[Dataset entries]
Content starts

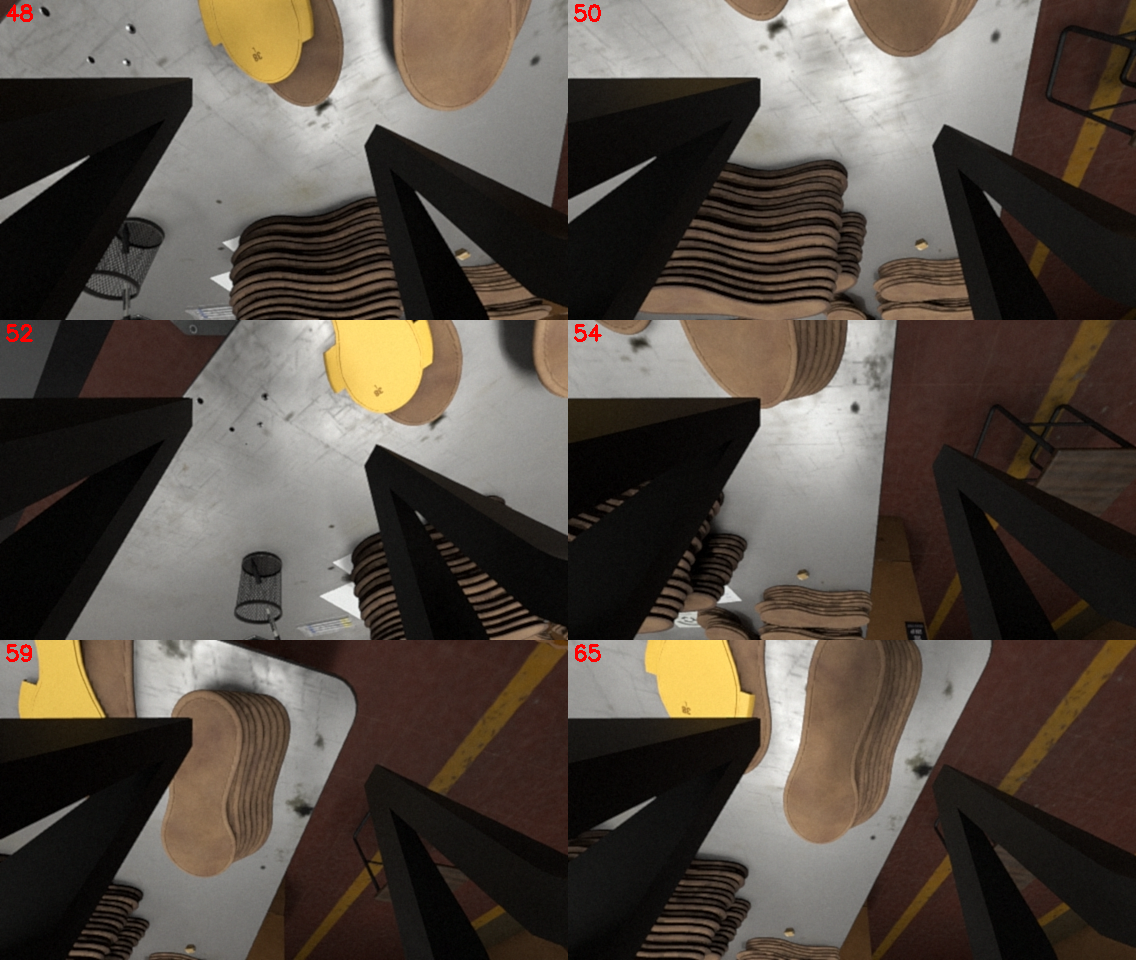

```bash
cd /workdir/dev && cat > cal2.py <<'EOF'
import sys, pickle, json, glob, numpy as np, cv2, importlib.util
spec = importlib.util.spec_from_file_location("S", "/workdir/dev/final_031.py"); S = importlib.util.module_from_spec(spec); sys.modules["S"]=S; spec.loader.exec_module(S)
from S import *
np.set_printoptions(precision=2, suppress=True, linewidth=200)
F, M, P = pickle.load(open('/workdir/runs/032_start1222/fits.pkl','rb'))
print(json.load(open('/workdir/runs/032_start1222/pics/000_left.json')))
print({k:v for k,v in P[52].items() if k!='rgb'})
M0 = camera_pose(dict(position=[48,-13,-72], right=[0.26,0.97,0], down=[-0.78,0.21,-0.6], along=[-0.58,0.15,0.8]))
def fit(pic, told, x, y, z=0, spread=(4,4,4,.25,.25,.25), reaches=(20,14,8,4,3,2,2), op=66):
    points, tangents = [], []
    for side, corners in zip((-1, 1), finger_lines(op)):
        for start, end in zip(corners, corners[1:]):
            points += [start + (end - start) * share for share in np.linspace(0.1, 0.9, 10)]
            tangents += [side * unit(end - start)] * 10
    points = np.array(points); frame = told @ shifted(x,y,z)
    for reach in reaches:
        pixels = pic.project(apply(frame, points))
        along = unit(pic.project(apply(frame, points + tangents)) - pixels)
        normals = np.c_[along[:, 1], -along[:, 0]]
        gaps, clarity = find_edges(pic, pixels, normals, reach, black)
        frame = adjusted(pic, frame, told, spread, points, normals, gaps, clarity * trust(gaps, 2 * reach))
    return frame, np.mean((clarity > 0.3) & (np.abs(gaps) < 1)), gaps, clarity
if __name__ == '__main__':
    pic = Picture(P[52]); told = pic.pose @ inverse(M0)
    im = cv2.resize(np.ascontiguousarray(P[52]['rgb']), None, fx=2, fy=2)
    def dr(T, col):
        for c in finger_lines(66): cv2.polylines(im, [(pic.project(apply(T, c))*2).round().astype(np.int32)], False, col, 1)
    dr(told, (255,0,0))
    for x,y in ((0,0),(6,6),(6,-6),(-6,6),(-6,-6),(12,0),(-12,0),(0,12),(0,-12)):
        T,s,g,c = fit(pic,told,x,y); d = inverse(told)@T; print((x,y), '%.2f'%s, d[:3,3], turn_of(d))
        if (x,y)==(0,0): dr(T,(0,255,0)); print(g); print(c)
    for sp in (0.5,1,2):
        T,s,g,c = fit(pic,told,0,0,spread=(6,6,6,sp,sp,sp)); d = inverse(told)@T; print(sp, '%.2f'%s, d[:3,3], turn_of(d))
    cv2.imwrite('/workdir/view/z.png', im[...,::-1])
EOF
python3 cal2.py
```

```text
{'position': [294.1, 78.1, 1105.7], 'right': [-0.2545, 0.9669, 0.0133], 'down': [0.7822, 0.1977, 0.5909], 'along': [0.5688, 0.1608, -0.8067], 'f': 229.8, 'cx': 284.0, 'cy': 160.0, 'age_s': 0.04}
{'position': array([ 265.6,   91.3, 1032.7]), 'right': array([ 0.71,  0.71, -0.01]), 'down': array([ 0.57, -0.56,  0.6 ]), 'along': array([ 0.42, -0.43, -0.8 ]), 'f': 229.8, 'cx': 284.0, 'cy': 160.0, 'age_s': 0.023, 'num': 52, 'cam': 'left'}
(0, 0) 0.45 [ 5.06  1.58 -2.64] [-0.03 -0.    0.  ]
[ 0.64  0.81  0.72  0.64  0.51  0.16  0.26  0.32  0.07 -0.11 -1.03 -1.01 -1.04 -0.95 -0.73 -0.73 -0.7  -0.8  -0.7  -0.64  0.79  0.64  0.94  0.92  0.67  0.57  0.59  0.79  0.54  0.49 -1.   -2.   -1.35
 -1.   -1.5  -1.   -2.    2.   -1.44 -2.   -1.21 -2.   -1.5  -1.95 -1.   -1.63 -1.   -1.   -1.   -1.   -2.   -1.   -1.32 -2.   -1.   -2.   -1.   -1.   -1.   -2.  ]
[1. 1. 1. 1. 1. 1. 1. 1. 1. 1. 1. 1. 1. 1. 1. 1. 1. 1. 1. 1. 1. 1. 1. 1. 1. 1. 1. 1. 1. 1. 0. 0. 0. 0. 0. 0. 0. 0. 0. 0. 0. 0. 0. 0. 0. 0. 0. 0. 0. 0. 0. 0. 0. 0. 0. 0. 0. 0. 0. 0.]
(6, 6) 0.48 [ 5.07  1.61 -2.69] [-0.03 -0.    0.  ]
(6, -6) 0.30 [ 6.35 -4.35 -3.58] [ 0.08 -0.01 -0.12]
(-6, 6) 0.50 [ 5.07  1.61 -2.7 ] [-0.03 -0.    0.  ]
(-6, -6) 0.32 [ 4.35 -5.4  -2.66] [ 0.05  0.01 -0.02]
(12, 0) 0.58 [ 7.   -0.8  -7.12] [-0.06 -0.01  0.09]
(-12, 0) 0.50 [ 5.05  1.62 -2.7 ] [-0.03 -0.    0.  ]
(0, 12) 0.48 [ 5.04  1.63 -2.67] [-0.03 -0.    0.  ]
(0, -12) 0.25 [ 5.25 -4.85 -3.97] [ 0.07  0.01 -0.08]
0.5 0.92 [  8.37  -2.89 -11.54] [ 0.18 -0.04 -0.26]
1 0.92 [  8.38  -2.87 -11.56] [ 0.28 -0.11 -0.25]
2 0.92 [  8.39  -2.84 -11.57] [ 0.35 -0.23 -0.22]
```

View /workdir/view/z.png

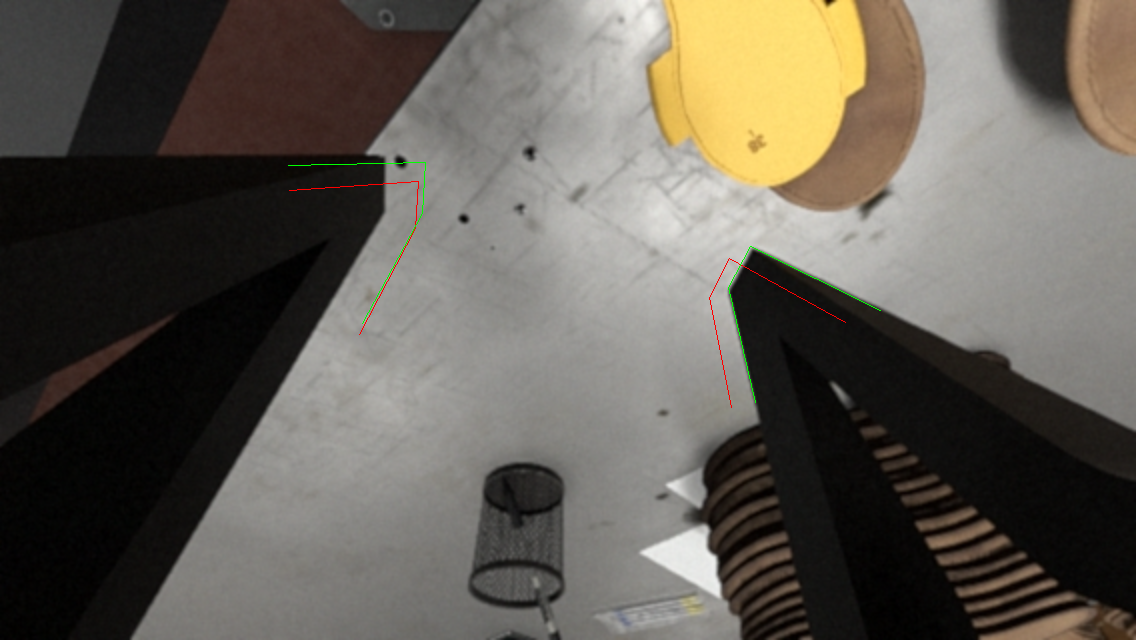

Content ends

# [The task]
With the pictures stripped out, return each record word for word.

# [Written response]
```bash
cd /workdir/dev && cat > cal2.py <<'EOF'
import sys, pickle, json, glob, numpy as np, cv2, importlib.util
spec = importlib.util.spec_from_file_location("S", "/workdir/dev/final_031.py"); S = importlib.util.module_from_spec(spec); sys.modules["S"]=S; spec.loader.exec_module(S)
from S import *
np.set_printoptions(precision=2, suppress=True, linewidth=200)
F, M, P = pickle.load(open('/workdir/runs/032_start1222/fits.pkl','rb'))
print(json.load(open('/workdir/runs/032_start1222/pics/000_left.json')))
print({k:v for k,v in P[52].items() if k!='rgb'})
M0 = camera_pose(dict(position=[48,-13,-72], right=[0.26,0.97,0], down=[-0.78,0.21,-0.6], along=[-0.58,0.15,0.8]))
def fit(pic, told, x, y, z=0, spread=(4,4,4,.25,.25,.25), reaches=(20,14,8,4,3,2,2), op=66):
    points, tangents = [], []
    for side, corners in zip((-1, 1), finger_lines(op)):
        for start, end in zip(corners, corners[1:]):
            points += [start + (end - start) * share for share in np.linspace(0.1, 0.9, 10)]
            tangents += [side * unit(end - start)] * 10
    points = np.array(points); frame = told @ shifted(x,y,z)
    for reach in reaches:
        pixels = pic.project(apply(frame, points))
        along = unit(pic.project(apply(frame, points + tangents)) - pixels)
        normals = np.c_[along[:, 1], -along[:, 0]]
        gaps, clarity = find_edges(pic, pixels, normals, reach, black)
        frame = adjusted(pic, frame, told, spread, points, normals, gaps, clarity * trust(gaps, 2 * reach))
    return frame, np.mean((clarity > 0.3) & (np.abs(gaps) < 1)), gaps, clarity
if __name__ == '__main__':
    pic = Picture(P[52]); told = pic.pose @ inverse(M0)
    im = cv2.resize(np.ascontiguousarray(P[52]['rgb']), None, fx=2, fy=2)
    def dr(T, col):
        for c in finger_lines(66): cv2.polylines(im, [(pic.project(apply(T, c))*2).round().astype(np.int32)], False, col, 1)
    dr(told, (255,0,0))
    for x,y in ((0,0),(6,6),(6,-6),(-6,6),(-6,-6),(12,0),(-12,0),(0,12),(0,-12)):
        T,s,g,c = fit(pic,told,x,y); d = inverse(told)@T; print((x,y), '%.2f'%s, d[:3,3], turn_of(d))
        if (x,y)==(0,0): dr(T,(0,255,0)); print(g); print(c)
    for sp in (0.5,1,2):
        T,s,g,c = fit(pic,told,0,0,spread=(6,6,6,sp,sp,sp)); d = inverse(told)@T; print(sp, '%.2f'%s, d[:3,3], turn_of(d))
    cv2.imwrite('/workdir/view/z.png', im[...,::-1])
EOF
python3 cal2.py
```

```text
{'position': [294.1, 78.1, 1105.7], 'right': [-0.2545, 0.9669, 0.0133], 'down': [0.7822, 0.1977, 0.5909], 'along': [0.5688, 0.1608, -0.8067], 'f': 229.8, 'cx': 284.0, 'cy': 160.0, 'age_s': 0.04}
{'position': array([ 265.6,   91.3, 1032.7]), 'right': array([ 0.71,  0.71, -0.01]), 'down': array([ 0.57, -0.56,  0.6 ]), 'along': array([ 0.42, -0.43, -0.8 ]), 'f': 229.8, 'cx': 284.0, 'cy': 160.0, 'age_s': 0.023, 'num': 52, 'cam': 'left'}
(0, 0) 0.45 [ 5.06  1.58 -2.64] [-0.03 -0.    0.  ]
[ 0.64  0.81  0.72  0.64  0.51  0.16  0.26  0.32  0.07 -0.11 -1.03 -1.01 -1.04 -0.95 -0.73 -0.73 -0.7  -0.8  -0.7  -0.64  0.79  0.64  0.94  0.92  0.67  0.57  0.59  0.79  0.54  0.49 -1.   -2.   -1.35
 -1.   -1.5  -1.   -2.    2.   -1.44 -2.   -1.21 -2.   -1.5  -1.95 -1.   -1.63 -1.   -1.   -1.   -1.   -2.   -1.   -1.32 -2.   -1.   -2.   -1.   -1.   -1.   -2.  ]
[1. 1. 1. 1. 1. 1. 1. 1. 1. 1. 1. 1. 1. 1. 1. 1. 1. 1. 1. 1. 1. 1. 1. 1. 1. 1. 1. 1. 1. 1. 0. 0. 0. 0. 0. 0. 0. 0. 0. 0. 0. 0. 0. 0. 0. 0. 0. 0. 0. 0. 0. 0. 0. 0. 0. 0. 0. 0. 0. 0.]
(6, 6) 0.48 [ 5.07  1.61 -2.69] [-0.03 -0.    0.  ]
(6, -6) 0.30 [ 6.35 -4.35 -3.58] [ 0.08 -0.01 -0.12]
(-6, 6) 0.50 [ 5.07  1.61 -2.7 ] [-0.03 -0.    0.  ]
(-6, -6) 0.32 [ 4.35 -5.4  -2.66] [ 0.05  0.01 -0.02]
(12, 0) 0.58 [ 7.   -0.8  -7.12] [-0.06 -0.01  0.09]
(-12, 0) 0.50 [ 5.05  1.62 -2.7 ] [-0.03 -0.    0.  ]
(0, 12) 0.48 [ 5.04  1.63 -2.67] [-0.03 -0.    0.  ]
(0, -12) 0.25 [ 5.25 -4.85 -3.97] [ 0.07  0.01 -0.08]
0.5 0.92 [  8.37  -2.89 -11.54] [ 0.18 -0.04 -0.26]
1 0.92 [  8.38  -2.87 -11.56] [ 0.28 -0.11 -0.25]
2 0.92 [  8.39  -2.84 -11.57] [ 0.35 -0.23 -0.22]
```

View /workdir/view/z.png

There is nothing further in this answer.